Investing versus speculating

Ashwin Chhabria
Small Business Forum
2 min readNov 29, 2017

I am currently reading ‘The intelligent investor’ by Benjamin Graham. I picked up the book after it was heavily recommended by most websites and the investment expert Warren Buffet, himself. Though the book is extremely heavy with its reference to the wall street and dated stock examples, Graham’s principles are solid and timeless.

Starting 2017, I started ‘investing’ in the stock market. A particular myth that got busted right in the beginning of my read was the fact that I haven’t been an investor until now. I’ve been a speculator.

An investor calculates what a stock is worth, based on the value of its business. A speculator gambles that a stock will go up in price because somebody else will pay even more for it. As Graham once put it, investors judge “the market price by established standards of value,” while speculators “base their standards of value upon the market price.” For a speculator, the incessant stream of stock quotes is like oxygen; cut it off and she dies. For an investor, what Graham called “quotational” values matter much less. Graham urges you to invest only if you know you would be comfortable owning a stock even if you had no way of knowing its daily share price.

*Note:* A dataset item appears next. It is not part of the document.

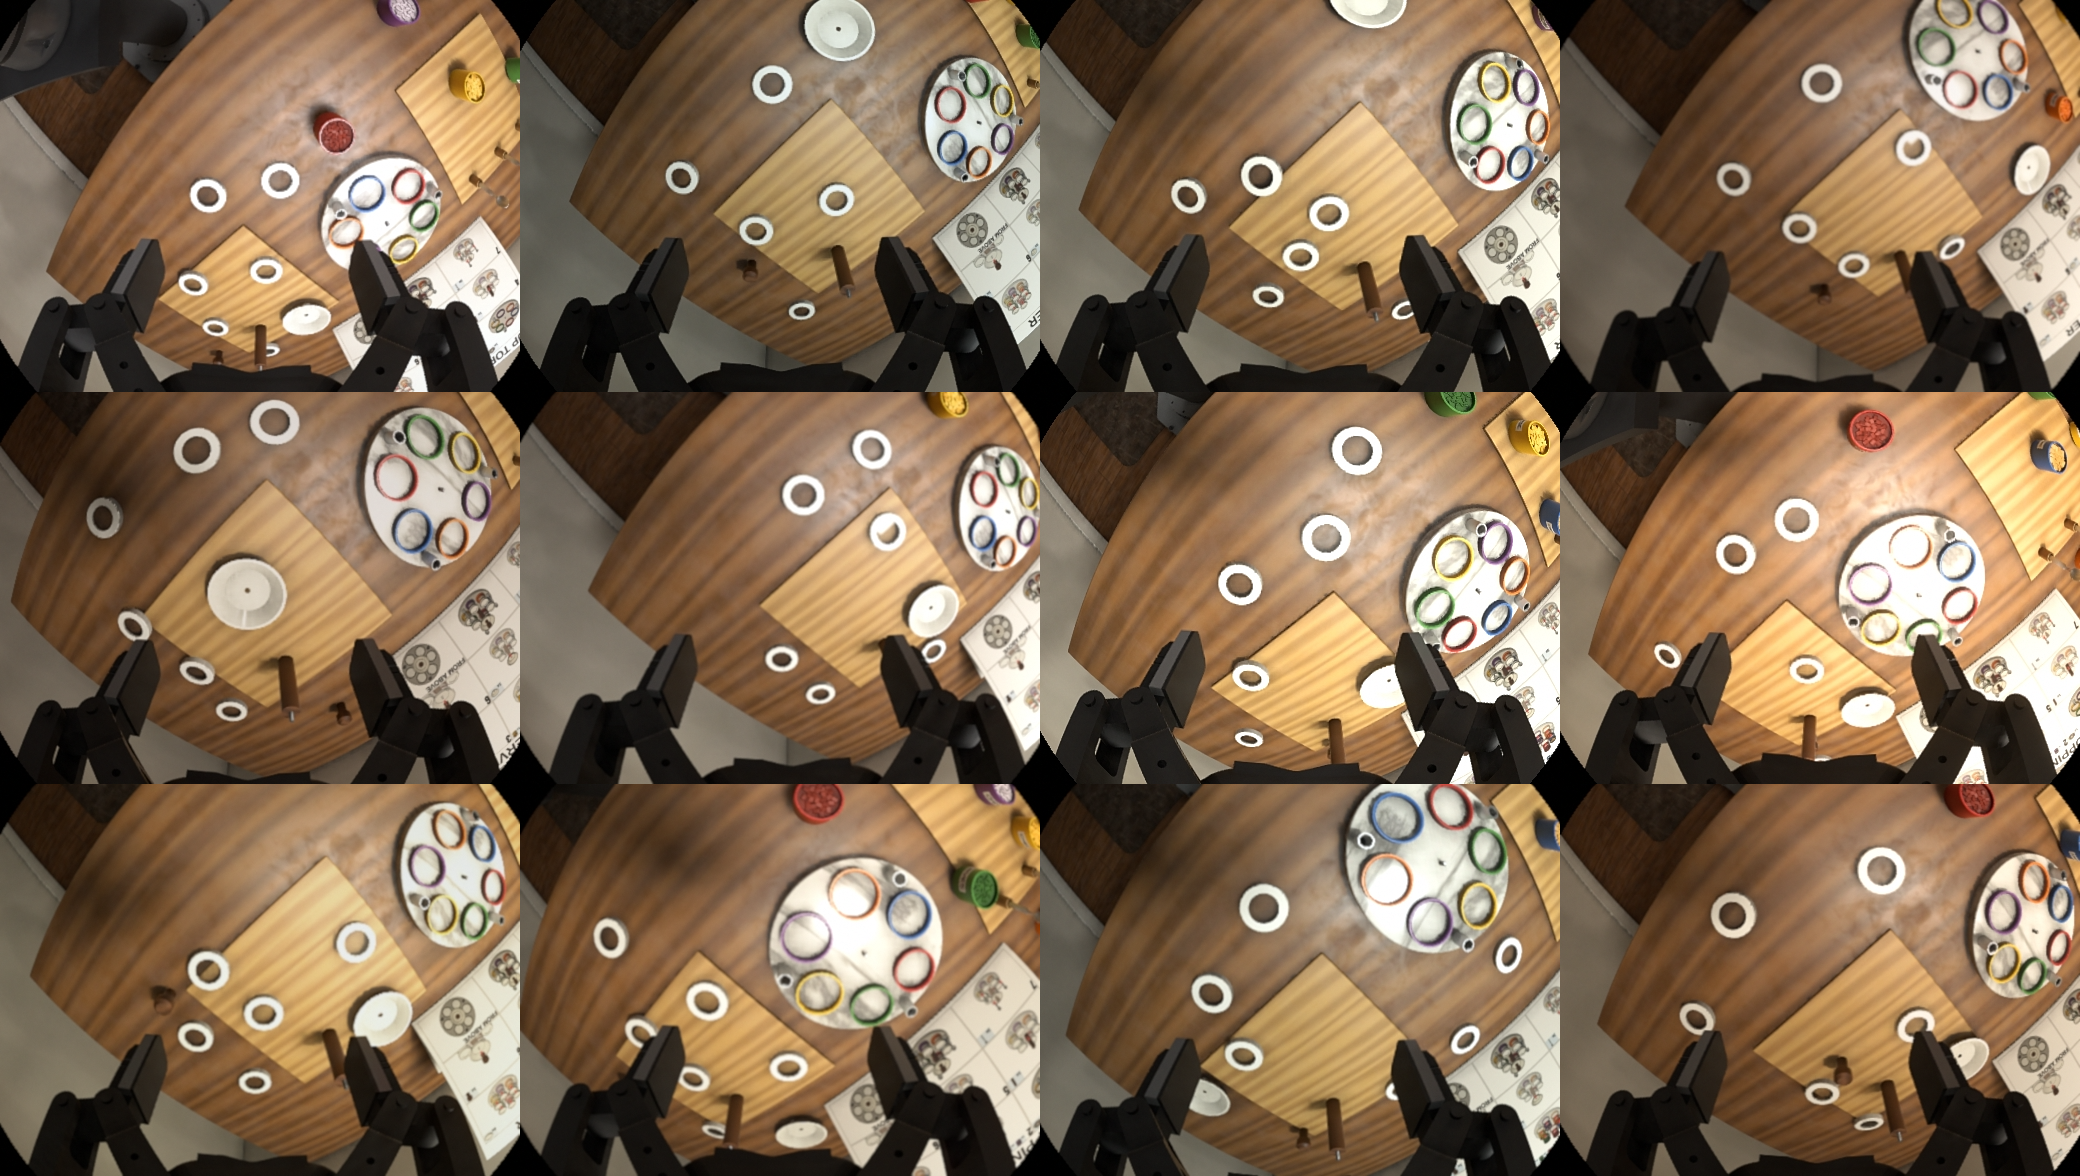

Specualating is a casino-like game where the house is bound to win. The house here is the stock exchange and the losers are the speculators. Investing is a unique kind of casino-one where you cannot lose in the end, so long as you play by the rules that put the odds squarely in your favour.

The above lines point to the fact that investment requires some real homework. Back of the envelope calculations and random recommendations are a recipe for disaster.

Starting tips-

As a speculator who wants to turn to the path of intelligent investing, getting initial help is not a bad idea.

  1. Hiring an adviser/taking a stock market course that helps you understand the basics of investing along with reading books that explain the basics of investment and stock market is a good first step.
  2. Another good tip to initial investors is to not invest heavily in the initial stages. 10–20% of savings is a good start (with the remaining 80% locked in an FD/SIP).
  3. Recommendations aren’t a bad idea but make sure to limit the number of people you are taking advice from.